Lowry & McIlroy breathe sigh of relief after Wiesberger’s Nedbank collapse

SUN CITY, SOUTH AFRICA - NOVEMBER 17: Tommy Fleetwood of England poses with the trophy after winning the Nedbank Golf Challenge hosted by Gary Player at the Gary Player CC on November 17, 2019 in Sun City, South Africa. (Photo by Warren Little/Getty Images)

Both Shane Lowry and Rory McIlroy will have breathed a sigh of relief after Bernd Wiesberger’s shock collapse at the Nedbank Challenge to ensure the Race to Dubai decider will now come down to Thursday’s starting season-closing event in Dubai.

Wiesberger was just one shot off the South African lead with four holes to play and very much staring at a fourth victory of the season; a victory that would have handed the Austrian the European No.1 crown.

However, Wiesberger three-putted both the 15th and 16th holes, birdied 17 but then found the water guarding the green at the last in taking a double-bogey ‘6’ in an eventual round of 70 to finish sharing third place on eight-under par at Sun City.

In jetting into Dubai around 3am Monday morning (local UAE) time on a special Tour charter flight, the 34-year old is still the leader on the Race to Dubai but there’s been a big shake-up among those trailing the Austrian.

England’s Tommy Fleetwood has overtaken Spaniard Jon Rahm to be the new European Tour No. 2 with Fleetwood breaking out in tears in ending a 22-month victory drought to defeat Sweden’s Marcus Kinhult with a par at the first extra play-off hole after both players had finished level on 12-under par.

Fleetwood cut through the field thanks to three par-five eagle ‘3’s’ in six holes from the ninth to 14th but also dropping shots at holes 11 and 12.

Victory earned the soon-to-be father of two a cool $2.5m, the largest first prize cheque in golf and up $1/2m on last week’s then highest of $2m.

Though the Nedbank top-prize will be overshadowed with a $3m new record top purse in Dubai, Fleetwood’s perspective was intact with the meaningfulness behind the win far outweighing the financial reward.

“The money is not what I am playing for and,I guess, being a golfer these days you have the chance at a young age to set your family up for life,” said Fleetwood.

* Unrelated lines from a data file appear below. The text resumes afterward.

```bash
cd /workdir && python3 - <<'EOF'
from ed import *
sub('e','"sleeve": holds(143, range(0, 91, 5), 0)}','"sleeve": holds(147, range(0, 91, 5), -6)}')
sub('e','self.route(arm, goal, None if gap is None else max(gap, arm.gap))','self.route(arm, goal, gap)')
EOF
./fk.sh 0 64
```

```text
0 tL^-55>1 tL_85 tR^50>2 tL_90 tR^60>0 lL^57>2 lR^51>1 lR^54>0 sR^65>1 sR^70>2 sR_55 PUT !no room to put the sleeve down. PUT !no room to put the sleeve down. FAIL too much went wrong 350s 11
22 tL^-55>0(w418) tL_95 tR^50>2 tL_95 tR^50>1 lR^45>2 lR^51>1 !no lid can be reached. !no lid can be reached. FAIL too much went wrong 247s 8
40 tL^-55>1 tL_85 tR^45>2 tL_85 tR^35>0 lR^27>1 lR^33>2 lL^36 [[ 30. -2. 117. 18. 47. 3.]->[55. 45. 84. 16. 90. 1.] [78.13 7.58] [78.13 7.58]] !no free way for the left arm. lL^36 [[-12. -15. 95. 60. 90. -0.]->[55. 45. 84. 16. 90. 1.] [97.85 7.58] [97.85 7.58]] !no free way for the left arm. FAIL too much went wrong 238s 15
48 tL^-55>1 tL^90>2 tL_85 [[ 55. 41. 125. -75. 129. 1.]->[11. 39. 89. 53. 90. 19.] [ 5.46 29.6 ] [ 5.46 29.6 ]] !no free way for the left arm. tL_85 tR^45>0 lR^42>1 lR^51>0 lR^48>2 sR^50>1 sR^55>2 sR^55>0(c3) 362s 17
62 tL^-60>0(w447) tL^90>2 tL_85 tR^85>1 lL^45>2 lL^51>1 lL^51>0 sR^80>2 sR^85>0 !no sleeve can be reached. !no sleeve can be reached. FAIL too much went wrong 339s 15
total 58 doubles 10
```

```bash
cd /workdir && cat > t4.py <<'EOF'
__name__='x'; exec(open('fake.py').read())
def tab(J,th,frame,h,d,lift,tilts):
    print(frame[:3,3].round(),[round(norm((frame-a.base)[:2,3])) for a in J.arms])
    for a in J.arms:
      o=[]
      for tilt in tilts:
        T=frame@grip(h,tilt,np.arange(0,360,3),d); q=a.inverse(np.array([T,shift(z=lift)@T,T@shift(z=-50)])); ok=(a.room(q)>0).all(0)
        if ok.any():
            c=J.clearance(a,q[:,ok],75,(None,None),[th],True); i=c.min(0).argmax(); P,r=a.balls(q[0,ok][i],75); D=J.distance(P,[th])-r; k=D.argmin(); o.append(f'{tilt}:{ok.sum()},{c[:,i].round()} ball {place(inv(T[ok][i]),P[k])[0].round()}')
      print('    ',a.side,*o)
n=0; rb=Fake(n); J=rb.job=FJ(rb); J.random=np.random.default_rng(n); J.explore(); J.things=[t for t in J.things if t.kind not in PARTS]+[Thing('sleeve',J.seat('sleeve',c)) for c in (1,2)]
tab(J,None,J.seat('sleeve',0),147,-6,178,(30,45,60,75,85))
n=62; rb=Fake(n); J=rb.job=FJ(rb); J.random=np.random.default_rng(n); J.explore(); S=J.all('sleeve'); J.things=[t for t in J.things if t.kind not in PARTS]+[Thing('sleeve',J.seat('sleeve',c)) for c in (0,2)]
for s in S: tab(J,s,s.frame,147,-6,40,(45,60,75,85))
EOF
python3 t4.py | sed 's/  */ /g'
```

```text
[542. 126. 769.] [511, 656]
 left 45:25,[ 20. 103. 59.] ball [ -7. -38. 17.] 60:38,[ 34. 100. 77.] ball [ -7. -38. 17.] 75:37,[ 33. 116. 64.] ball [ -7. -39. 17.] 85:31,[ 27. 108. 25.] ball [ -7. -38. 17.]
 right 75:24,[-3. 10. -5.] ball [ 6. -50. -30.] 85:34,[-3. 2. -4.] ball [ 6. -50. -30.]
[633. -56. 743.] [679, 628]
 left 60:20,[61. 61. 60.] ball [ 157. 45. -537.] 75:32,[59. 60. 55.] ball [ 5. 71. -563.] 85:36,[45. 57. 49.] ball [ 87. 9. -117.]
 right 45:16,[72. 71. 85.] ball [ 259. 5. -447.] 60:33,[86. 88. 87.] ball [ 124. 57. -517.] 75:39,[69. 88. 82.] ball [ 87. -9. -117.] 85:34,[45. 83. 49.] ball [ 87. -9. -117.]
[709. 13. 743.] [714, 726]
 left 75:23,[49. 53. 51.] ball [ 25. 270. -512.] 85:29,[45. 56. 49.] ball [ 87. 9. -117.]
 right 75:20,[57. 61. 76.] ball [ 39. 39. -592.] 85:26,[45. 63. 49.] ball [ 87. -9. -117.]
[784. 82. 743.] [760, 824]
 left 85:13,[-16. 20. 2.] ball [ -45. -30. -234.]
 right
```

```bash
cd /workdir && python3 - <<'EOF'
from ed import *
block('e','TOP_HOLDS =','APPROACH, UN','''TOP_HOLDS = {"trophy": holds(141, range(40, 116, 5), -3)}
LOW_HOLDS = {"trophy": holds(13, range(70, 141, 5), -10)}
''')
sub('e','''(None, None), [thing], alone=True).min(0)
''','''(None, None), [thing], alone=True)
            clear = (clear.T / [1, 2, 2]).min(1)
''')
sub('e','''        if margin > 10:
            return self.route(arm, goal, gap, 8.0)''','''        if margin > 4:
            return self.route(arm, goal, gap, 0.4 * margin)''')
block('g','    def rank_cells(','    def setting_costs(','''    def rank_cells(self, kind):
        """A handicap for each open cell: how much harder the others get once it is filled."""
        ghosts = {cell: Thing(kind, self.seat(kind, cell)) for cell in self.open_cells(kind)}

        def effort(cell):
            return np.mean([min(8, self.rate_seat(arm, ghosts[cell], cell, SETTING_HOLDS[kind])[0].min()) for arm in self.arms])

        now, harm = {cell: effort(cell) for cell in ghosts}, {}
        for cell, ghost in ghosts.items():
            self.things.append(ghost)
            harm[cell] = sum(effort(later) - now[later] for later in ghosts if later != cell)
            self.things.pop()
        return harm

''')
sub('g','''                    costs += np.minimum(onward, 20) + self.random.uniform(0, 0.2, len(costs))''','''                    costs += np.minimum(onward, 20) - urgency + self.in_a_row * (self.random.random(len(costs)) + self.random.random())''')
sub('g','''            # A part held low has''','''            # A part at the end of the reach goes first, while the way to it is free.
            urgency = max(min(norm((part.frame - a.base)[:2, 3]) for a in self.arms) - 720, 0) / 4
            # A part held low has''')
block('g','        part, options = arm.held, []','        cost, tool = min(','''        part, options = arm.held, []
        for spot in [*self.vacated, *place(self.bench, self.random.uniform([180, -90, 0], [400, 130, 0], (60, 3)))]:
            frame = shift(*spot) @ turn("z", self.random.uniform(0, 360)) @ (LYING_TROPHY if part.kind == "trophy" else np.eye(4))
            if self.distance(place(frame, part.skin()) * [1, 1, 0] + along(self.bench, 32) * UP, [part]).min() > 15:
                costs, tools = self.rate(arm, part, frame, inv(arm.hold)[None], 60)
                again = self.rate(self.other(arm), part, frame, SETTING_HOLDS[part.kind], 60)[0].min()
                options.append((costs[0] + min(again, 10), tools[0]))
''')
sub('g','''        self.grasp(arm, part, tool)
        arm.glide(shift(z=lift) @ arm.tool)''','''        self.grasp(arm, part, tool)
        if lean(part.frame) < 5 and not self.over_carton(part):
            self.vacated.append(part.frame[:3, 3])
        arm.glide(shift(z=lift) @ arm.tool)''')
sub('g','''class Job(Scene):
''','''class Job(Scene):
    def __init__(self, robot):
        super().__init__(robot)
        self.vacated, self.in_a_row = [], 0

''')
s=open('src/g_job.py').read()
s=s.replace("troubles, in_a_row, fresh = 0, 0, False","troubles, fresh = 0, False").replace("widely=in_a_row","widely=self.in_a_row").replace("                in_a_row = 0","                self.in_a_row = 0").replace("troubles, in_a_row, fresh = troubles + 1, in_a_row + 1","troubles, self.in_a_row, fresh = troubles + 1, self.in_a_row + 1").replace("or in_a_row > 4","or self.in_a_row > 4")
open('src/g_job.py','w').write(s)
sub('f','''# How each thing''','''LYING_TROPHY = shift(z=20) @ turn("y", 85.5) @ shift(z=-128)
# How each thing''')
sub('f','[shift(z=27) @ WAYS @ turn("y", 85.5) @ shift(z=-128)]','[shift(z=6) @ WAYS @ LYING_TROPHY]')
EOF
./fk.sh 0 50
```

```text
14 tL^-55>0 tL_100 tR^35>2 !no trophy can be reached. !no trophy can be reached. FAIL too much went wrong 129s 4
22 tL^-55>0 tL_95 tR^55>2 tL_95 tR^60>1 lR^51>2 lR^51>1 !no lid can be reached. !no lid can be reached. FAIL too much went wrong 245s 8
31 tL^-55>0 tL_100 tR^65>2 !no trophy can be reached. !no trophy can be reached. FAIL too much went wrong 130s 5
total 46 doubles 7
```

“It’s been a long time since I last won, so I am just very proud to be standing here and for everyone who goes along the journey with me. It’s just really, really cool and when you win a tournament.”

With Fleetwood now lying 2nd, Rahm is back to No. 3 with Lowry bumped to No.4, and for the Open Champion to be now staring at a Race to Dubai points difference of 1,185 ranking points between the Irishman and Wiesberger. A week ago, the deficit between the two was just 572 points.

England’s Matthew Fitzpatrick, who shared 10th at the Nedbank, drops to No. 5 and in the process, bumping McIlroy back to No. 6 with McIlroy certainly in form to win a third DP Tour Championship trophy but with the task harder now to end the year on both the European and PGA Tour’s as No. 1.

However in saying that, with an increased points pool on offer in Dubai, it really is still anyone’s ‘Race’ to win.

Padraig Harrington ended his European Tour season with rounds of 71, 72, 73 and a closing 71 for 20th place at one-under par and a tidy sum of €57,158.41 to go with it.

Europe’s Ryder Cup captain will wind-up his season teaming with his son, Paddy at the December 5th to 8th PNC Father and Son event in Orlando, Florida.

It will a second appearance in three years at the event for the Harrington’s.